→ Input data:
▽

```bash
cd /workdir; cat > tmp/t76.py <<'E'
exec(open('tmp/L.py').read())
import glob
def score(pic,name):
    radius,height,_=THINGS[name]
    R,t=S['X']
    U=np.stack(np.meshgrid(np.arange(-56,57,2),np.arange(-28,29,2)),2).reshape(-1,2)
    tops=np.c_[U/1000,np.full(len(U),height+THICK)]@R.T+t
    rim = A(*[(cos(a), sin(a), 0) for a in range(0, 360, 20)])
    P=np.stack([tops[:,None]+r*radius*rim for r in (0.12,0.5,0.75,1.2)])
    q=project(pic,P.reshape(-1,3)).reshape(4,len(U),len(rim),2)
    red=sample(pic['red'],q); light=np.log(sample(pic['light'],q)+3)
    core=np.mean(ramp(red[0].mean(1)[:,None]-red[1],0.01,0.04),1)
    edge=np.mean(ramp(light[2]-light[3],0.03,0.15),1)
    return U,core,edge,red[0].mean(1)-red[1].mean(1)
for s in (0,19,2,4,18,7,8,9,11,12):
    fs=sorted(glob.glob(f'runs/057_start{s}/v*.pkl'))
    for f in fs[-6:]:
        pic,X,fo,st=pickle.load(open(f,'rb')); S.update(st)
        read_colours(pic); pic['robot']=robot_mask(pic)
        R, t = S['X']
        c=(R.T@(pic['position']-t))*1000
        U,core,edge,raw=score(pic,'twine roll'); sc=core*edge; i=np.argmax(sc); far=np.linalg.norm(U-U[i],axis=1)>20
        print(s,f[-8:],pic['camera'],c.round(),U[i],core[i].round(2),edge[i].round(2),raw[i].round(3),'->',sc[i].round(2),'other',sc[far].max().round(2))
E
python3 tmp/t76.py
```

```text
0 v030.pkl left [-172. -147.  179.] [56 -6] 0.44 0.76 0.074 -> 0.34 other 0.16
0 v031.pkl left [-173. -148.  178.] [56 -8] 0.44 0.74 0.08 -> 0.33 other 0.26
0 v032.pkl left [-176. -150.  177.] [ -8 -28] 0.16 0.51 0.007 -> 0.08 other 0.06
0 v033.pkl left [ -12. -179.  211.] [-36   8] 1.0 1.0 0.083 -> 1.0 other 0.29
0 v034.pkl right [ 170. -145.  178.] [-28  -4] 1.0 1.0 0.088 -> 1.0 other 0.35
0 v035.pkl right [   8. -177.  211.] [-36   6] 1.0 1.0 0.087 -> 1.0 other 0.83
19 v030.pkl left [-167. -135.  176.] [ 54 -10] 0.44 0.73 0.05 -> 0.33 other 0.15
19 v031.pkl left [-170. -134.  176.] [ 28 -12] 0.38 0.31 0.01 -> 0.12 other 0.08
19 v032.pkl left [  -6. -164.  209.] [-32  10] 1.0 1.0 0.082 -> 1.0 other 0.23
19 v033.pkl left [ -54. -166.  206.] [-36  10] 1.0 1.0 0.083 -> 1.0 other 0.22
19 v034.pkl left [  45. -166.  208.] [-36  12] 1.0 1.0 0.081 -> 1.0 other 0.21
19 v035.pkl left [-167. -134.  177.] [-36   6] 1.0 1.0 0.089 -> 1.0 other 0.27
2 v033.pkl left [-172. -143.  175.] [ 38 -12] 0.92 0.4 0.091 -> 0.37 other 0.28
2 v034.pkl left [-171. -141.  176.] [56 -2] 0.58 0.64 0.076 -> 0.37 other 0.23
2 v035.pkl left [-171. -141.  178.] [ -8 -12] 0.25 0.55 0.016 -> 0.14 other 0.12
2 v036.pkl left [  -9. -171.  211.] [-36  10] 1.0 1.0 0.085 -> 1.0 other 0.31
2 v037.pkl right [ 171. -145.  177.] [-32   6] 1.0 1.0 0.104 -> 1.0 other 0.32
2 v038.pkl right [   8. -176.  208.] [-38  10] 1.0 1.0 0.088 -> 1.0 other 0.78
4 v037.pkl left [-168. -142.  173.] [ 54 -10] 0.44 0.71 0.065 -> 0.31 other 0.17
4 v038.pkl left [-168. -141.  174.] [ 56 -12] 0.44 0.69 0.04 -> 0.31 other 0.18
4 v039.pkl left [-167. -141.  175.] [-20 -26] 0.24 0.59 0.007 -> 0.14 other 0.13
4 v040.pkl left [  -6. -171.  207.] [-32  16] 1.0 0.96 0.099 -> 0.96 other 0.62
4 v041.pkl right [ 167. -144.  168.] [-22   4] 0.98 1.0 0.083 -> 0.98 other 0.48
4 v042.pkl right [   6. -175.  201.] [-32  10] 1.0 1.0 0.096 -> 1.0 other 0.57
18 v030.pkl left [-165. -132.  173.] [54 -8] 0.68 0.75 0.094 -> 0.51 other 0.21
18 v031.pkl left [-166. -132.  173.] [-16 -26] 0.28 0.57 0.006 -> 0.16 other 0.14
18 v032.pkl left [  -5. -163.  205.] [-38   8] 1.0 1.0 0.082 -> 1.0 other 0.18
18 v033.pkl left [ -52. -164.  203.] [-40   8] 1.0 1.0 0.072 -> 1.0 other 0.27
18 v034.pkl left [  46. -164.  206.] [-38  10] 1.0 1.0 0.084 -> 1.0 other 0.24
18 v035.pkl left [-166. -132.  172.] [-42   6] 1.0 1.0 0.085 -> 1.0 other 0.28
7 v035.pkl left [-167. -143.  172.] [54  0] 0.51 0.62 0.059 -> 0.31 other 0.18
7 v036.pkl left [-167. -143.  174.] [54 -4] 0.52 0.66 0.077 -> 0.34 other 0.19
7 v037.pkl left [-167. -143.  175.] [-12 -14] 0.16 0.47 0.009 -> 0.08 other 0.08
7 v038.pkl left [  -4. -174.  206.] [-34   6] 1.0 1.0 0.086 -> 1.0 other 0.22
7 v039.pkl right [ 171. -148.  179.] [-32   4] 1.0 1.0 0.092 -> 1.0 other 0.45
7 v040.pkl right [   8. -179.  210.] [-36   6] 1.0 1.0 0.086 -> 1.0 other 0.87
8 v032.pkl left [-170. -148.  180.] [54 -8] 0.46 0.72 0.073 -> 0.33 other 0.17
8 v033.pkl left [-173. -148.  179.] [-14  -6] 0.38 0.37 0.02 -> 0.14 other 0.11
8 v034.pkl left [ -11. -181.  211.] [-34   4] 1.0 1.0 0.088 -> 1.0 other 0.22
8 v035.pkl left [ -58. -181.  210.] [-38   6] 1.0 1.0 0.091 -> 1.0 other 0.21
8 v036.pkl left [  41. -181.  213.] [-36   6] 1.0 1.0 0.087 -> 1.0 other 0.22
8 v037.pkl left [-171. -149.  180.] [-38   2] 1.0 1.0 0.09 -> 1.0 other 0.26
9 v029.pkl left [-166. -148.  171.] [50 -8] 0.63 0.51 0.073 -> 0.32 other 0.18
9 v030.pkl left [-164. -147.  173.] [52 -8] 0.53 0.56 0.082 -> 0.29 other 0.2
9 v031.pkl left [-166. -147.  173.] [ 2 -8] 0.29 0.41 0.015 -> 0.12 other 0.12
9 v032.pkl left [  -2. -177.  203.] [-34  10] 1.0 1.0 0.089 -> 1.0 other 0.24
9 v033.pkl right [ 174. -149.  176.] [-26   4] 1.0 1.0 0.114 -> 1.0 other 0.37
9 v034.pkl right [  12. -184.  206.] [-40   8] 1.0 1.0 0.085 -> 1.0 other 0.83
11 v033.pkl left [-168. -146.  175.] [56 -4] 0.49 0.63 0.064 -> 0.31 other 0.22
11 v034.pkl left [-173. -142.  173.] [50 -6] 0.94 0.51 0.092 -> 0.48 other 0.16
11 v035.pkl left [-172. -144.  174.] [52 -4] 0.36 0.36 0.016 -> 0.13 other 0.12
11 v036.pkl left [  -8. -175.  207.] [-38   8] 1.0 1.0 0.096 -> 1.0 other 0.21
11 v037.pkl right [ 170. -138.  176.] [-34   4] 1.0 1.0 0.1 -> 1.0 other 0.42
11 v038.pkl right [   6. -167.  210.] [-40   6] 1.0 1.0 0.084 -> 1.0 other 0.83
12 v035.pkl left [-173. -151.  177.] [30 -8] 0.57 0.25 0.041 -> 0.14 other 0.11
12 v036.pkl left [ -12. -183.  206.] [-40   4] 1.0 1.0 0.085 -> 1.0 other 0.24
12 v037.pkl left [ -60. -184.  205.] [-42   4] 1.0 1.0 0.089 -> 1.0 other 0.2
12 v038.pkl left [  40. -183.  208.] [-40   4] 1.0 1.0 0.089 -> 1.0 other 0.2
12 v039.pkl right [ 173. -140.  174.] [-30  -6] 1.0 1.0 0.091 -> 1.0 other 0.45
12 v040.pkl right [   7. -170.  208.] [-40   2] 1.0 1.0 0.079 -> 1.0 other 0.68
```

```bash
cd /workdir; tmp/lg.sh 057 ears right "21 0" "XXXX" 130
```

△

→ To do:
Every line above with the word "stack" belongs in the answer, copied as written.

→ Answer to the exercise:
    U=np.stack(np.meshgrid(np.arange(-56,57,2),np.arange(-28,29,2)),2).reshape(-1,2)
    P=np.stack([tops[:,None]+r*radius*rim for r in (0.12,0.5,0.75,1.2)])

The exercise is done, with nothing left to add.